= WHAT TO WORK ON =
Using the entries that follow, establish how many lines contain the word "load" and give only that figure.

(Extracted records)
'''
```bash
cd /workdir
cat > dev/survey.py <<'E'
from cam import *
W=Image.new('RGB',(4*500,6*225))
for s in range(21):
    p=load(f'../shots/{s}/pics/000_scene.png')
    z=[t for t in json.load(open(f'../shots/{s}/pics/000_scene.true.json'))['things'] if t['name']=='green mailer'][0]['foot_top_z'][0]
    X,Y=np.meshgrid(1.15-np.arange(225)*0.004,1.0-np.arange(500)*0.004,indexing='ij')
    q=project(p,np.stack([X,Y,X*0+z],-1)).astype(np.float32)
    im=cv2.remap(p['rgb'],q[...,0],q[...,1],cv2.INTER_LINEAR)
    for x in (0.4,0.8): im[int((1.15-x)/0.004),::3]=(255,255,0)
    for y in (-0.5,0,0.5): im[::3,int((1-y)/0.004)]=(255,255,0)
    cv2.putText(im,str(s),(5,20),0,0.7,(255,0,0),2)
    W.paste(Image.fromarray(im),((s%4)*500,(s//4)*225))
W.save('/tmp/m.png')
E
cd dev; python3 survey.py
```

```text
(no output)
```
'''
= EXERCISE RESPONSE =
2